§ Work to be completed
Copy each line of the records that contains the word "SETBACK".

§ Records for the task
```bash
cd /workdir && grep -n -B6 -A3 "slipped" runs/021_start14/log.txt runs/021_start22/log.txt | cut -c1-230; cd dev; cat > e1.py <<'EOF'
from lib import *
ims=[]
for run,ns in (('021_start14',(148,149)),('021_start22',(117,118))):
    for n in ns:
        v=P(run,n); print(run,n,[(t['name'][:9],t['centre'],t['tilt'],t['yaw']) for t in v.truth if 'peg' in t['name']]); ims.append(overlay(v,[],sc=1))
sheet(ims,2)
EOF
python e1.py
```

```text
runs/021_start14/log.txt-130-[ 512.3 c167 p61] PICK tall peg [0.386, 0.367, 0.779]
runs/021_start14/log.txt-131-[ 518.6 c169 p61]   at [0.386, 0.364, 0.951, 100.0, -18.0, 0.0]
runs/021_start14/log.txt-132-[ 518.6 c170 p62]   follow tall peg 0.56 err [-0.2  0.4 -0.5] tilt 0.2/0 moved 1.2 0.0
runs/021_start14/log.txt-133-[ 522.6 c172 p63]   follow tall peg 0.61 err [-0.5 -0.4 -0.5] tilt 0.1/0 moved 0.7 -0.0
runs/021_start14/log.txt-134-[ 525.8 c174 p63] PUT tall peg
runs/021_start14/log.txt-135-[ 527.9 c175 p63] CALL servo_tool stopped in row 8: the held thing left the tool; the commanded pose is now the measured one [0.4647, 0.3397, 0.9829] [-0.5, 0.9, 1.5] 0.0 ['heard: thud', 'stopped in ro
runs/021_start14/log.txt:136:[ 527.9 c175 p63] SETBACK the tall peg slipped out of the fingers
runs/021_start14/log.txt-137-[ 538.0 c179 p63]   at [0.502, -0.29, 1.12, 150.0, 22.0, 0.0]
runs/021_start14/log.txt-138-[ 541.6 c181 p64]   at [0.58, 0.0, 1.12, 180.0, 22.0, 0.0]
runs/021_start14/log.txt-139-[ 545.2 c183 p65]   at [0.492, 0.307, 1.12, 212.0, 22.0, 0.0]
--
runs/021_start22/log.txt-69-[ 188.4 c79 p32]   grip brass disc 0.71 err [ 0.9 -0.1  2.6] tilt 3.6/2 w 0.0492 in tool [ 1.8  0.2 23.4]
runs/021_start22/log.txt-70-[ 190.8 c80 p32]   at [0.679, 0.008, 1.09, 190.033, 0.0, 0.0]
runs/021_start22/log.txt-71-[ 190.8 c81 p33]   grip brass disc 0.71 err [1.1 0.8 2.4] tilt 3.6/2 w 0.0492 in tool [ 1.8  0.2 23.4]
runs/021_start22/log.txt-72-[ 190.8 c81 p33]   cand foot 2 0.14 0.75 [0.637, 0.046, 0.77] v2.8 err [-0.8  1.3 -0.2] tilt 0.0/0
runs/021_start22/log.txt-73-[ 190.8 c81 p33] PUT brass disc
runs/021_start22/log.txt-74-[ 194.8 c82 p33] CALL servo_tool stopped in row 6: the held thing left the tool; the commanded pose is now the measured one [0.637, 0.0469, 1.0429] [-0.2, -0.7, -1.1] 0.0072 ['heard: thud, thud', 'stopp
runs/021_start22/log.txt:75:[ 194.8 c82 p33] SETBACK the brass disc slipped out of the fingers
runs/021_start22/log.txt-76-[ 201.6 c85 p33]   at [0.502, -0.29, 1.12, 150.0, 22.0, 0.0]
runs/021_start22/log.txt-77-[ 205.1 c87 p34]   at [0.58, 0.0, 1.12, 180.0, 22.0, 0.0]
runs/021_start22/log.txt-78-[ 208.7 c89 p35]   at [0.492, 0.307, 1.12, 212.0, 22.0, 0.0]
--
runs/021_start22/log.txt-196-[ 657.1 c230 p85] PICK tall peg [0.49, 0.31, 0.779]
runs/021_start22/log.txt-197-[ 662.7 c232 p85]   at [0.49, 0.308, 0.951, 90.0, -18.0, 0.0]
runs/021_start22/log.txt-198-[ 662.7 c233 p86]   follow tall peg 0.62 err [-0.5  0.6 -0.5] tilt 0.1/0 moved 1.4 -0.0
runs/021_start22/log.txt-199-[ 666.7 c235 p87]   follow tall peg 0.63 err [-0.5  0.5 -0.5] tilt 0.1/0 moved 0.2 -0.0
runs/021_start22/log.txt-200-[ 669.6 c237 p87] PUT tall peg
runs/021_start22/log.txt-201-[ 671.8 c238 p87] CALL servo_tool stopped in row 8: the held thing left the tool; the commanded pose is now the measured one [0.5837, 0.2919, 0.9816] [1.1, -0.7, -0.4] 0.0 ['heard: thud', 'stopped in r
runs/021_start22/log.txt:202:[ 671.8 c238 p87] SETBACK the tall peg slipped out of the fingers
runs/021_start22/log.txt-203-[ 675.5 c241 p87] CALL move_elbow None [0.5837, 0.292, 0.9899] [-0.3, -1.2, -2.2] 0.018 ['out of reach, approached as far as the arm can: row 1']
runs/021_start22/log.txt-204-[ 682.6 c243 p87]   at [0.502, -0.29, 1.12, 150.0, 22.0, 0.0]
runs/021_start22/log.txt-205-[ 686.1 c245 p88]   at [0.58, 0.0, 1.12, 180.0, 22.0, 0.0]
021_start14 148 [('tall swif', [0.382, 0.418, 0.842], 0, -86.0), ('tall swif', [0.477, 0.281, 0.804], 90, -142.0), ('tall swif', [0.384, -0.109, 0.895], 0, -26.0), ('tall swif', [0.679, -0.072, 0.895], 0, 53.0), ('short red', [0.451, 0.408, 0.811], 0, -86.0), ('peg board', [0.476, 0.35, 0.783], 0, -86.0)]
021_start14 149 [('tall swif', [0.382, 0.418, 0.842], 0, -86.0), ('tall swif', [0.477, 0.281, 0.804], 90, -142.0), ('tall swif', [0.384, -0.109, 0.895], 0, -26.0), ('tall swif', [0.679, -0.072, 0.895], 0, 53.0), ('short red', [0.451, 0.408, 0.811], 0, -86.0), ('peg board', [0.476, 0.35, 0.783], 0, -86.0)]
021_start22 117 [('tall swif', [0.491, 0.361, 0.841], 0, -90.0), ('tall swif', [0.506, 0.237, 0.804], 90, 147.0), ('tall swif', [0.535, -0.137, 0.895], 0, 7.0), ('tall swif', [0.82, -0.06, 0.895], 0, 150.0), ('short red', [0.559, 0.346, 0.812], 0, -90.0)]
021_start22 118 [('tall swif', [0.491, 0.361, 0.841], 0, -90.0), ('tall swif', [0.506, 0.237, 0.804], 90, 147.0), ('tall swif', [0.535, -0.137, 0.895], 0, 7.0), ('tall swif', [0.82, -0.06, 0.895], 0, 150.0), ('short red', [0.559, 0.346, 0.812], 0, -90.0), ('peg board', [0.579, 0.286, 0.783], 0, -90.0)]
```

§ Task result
runs/021_start14/log.txt:136:[ 527.9 c175 p63] SETBACK the tall peg slipped out of the fingers
runs/021_start22/log.txt:75:[ 194.8 c82 p33] SETBACK the brass disc slipped out of the fingers
runs/021_start22/log.txt:202:[ 671.8 c238 p87] SETBACK the tall peg slipped out of the fingers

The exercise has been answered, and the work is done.